September 13, 2012|By Robert Greene
  • "Proposition 31" is a 1968 novel about a new form of marriage. And about a California ballot measure.
"Proposition 31" is a 1968 novel about a new form of marriage.… (Robert Greene )

"Proposition 31" is a riveting 1968 novel about a California ballot measure that would move the state from a one-year to a two-year budget cycle, permit cities and counties to substitute their own regulations for those handed down from Sacramento, and impose oversight duties on the Legislature and performance goals on state and local budgeters.

OK, no, it’s nothing of the kind. Proposition 31, on the Nov. 6 ballot, would purportedly do those things, but really -- good luck selling a novel about it.

On the other hand, "Proposition 31," the novel, is a 1968 book about two Los Angeles couples who share spouses with each other and then propose a ballot measure seeking official recognition of what the characters call "corporate marriage" -- polyamorous, multi-couple marriage -- in California.

The fictional measure, alas, includes nothing about two-year budget cycles. It's about marriage.

Think of it as a very distant and very much antagonistic cousin to 2008's Proposition 8 to ban same-sex marriage in California. The fictional Proposition 31 is exactly the kind of thing many supporters of the real-world Proposition 8 warned you about: Tinker with the traditional definition of marriage as one man and one woman and, next thing you know, there will be ballot measures promoting group marriage.

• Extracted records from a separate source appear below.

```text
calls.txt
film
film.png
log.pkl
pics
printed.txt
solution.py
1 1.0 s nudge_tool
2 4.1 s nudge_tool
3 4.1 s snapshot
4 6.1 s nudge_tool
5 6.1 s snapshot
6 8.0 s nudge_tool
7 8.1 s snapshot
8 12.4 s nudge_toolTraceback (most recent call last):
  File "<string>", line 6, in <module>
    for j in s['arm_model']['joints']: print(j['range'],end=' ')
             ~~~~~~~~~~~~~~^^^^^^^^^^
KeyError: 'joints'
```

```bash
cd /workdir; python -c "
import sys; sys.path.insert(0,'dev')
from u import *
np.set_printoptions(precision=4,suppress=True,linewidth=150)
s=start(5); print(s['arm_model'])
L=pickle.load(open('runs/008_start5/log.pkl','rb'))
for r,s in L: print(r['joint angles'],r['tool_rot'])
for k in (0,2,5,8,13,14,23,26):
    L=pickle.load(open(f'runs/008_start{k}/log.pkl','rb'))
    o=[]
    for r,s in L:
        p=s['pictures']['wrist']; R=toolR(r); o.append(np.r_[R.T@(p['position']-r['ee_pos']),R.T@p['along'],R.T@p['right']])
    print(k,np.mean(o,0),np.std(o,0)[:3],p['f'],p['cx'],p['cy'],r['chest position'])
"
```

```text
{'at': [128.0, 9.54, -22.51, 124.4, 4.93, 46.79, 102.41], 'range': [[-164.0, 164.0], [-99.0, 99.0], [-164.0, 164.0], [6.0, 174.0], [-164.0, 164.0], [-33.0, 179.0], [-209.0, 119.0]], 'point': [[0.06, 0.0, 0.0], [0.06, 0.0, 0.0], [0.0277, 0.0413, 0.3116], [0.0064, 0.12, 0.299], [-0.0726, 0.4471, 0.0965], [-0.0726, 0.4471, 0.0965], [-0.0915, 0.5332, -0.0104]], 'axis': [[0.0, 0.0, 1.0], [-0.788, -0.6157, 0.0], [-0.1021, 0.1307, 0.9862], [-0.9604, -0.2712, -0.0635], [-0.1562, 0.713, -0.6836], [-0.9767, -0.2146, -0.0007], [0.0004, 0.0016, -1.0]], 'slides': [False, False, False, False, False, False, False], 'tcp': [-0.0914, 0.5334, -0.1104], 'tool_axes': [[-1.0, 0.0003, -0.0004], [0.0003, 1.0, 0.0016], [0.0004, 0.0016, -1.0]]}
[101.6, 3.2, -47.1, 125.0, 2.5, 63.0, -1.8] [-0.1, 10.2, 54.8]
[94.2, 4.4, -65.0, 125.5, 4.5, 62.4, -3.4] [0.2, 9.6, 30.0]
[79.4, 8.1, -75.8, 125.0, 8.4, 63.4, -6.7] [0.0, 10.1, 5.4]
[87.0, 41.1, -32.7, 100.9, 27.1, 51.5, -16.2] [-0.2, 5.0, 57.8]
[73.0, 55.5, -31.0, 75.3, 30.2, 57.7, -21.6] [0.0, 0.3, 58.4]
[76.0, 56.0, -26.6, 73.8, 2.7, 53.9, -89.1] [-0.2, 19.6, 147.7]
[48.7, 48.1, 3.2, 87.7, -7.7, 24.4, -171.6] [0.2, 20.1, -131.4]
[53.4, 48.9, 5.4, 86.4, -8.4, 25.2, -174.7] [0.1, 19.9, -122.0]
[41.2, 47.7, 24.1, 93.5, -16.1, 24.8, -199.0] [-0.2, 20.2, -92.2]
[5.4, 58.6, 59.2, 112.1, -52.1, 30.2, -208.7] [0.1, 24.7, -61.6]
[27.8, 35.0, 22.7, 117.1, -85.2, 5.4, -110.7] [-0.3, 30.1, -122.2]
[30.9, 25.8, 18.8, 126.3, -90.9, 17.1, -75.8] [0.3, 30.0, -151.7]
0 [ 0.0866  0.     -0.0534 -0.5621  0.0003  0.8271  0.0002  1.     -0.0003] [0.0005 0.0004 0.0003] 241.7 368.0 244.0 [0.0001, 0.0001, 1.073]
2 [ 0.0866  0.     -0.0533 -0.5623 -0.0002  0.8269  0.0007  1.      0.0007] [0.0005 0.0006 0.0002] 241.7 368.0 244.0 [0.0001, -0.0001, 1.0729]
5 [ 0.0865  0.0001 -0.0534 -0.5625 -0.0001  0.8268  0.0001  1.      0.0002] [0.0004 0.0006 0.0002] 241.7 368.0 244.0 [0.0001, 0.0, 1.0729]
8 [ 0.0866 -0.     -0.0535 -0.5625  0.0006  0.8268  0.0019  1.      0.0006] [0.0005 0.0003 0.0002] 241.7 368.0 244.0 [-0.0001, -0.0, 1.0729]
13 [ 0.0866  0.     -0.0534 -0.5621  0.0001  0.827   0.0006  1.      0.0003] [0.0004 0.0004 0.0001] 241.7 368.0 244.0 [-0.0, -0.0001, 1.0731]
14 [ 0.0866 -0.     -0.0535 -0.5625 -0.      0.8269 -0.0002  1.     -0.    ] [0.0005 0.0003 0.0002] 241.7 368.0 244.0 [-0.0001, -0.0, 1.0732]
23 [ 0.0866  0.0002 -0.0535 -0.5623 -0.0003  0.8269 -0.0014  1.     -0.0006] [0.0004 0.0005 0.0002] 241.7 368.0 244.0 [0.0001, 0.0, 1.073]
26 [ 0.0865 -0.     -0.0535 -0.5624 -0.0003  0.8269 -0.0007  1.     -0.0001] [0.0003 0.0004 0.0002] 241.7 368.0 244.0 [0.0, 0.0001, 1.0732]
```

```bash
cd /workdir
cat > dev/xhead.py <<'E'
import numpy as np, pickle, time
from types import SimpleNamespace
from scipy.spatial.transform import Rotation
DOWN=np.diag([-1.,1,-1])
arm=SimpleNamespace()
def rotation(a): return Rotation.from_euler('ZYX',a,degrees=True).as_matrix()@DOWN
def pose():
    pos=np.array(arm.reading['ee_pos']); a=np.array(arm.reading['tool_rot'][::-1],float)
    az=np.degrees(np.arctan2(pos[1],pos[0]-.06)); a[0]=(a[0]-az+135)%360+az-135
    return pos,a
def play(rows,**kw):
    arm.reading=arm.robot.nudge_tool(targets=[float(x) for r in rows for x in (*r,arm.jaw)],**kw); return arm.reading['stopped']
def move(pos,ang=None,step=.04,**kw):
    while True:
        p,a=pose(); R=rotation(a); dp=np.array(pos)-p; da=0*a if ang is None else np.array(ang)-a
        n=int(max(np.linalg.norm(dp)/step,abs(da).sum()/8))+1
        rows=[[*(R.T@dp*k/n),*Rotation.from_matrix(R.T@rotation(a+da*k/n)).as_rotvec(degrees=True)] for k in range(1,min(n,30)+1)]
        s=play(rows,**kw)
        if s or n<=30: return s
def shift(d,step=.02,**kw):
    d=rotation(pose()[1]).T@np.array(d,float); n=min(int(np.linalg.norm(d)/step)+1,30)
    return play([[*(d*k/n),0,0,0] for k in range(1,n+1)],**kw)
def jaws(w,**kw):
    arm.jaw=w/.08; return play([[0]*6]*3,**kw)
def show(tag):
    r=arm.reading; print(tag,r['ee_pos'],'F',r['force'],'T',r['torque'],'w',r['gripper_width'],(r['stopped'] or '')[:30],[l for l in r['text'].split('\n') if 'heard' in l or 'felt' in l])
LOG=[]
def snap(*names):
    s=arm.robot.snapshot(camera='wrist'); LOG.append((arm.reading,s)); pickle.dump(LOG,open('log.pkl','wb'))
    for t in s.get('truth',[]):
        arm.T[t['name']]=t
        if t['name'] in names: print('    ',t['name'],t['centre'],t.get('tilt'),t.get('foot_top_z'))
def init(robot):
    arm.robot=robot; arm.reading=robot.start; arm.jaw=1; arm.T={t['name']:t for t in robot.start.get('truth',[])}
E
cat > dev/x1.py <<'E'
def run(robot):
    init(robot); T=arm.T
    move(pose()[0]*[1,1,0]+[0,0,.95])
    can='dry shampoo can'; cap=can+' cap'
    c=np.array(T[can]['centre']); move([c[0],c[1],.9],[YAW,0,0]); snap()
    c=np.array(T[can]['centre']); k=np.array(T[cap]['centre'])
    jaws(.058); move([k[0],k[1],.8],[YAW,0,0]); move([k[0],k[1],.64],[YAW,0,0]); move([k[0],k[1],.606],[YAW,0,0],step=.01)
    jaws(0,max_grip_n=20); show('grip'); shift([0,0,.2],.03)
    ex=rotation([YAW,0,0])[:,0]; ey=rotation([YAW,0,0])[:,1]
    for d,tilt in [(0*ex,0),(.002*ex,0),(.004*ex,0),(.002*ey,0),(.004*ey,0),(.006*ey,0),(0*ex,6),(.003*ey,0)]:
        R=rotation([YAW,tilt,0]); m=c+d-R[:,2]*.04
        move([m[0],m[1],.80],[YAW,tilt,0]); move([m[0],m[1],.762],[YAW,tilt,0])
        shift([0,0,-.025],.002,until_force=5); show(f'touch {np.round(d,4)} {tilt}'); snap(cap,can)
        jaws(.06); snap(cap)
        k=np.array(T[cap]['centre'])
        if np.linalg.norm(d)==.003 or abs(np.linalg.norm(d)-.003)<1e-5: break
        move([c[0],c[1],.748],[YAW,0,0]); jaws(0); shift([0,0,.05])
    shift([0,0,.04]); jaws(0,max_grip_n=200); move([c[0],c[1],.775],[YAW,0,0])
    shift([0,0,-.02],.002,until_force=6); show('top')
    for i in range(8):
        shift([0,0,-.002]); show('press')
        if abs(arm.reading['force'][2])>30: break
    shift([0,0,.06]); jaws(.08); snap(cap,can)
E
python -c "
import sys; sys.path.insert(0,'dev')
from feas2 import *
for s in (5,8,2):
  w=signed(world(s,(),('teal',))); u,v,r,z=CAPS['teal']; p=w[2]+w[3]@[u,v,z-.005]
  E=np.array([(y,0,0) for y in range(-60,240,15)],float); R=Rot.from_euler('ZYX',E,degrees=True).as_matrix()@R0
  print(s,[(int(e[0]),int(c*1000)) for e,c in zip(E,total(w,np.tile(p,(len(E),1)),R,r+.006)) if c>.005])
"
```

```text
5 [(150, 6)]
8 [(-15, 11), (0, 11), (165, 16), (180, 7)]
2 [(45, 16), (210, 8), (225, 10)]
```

And yes, since you're wondering, someone really did write a novel about the California initiative process, or rather, about a social and political movement that was supposedly to be ratified by a California ballot measure. The late Robert H. Rimmer is probably better known as the author of “The Harrad Experiment,” a novel about a college where students learn about sexuality, each other and themselves by living and (I guess) doing other stuff together. It was made into a movie in 1973 featuring James Whitmore, Tippi Hedron and a lot of Don Johnson. The follow-up novel “Proposition 31” exists in the same world and purportedly contemplates students leaving the fictional Harrad College campus in the fusty Northeast and flocking to sunny and open-minded California to gather signatures, perhaps during spring break.

This is really cool, right? A novel about a California ballot measure! And some sex and marriage stuff too, I guess, but whatever. About a ballot measure! And we know it’s not just a statutory initiative but a constitutional amendment, because a whole page is taken up by petition language that includes a call  for signatures of “not less in number than eight percent of the entire vote cast for all candidates for governor in the last election.” See, 8%. If it were a mere statutory initiative it would be only 5%.

Is it a good read? Well.... Let’s put it this way. The conservative former state senator who crusades to restore California to moral sanity is named John Vestal. Get it? Vestal? He was the author of the failed Proposition 16 (another ballot measure!), which would have cracked down on pornography. And his religious colleague is the Rev. Harvey Strate. There are lots of citations to supposedly academic sources.

Much of the action takes place in various parts of San Pedro, from homes apparently on the Palos Verdes Peninsula to a yacht club at “Port-o-Call” to a boat harbored nearby. For the first sex party scene we need to go up Coldwater Canyon to a house at the top of the Hollywood Hills, which are referred to correctly, if you want to be technical about it, as the Santa Monica Mountains. The two couples, who become a foursome plus five kids, eventually move from San Pedro up or perhaps down the coast to the town of San Peur (again, get it? Sans peur. Without fear). But the real thinking and hard work gets done in New England. Figures.

It’s hardly a libertarian tract. The book doesn’t advocate for just letting everyone mind their own business without state intervention, the way some same-sex marriage advocates approach their issue. In other words, no one in “Proposition 31” argues to get the state out of the marriage business. On the contrary, the characters badly want state recognition to secure their vision of corporate marriage. Articles of incorporation are drafted to govern each family, but in the end they need Proposition 31 so the state can ratify the new arrangement. That makes it legal. And moral. Or so the characters argue.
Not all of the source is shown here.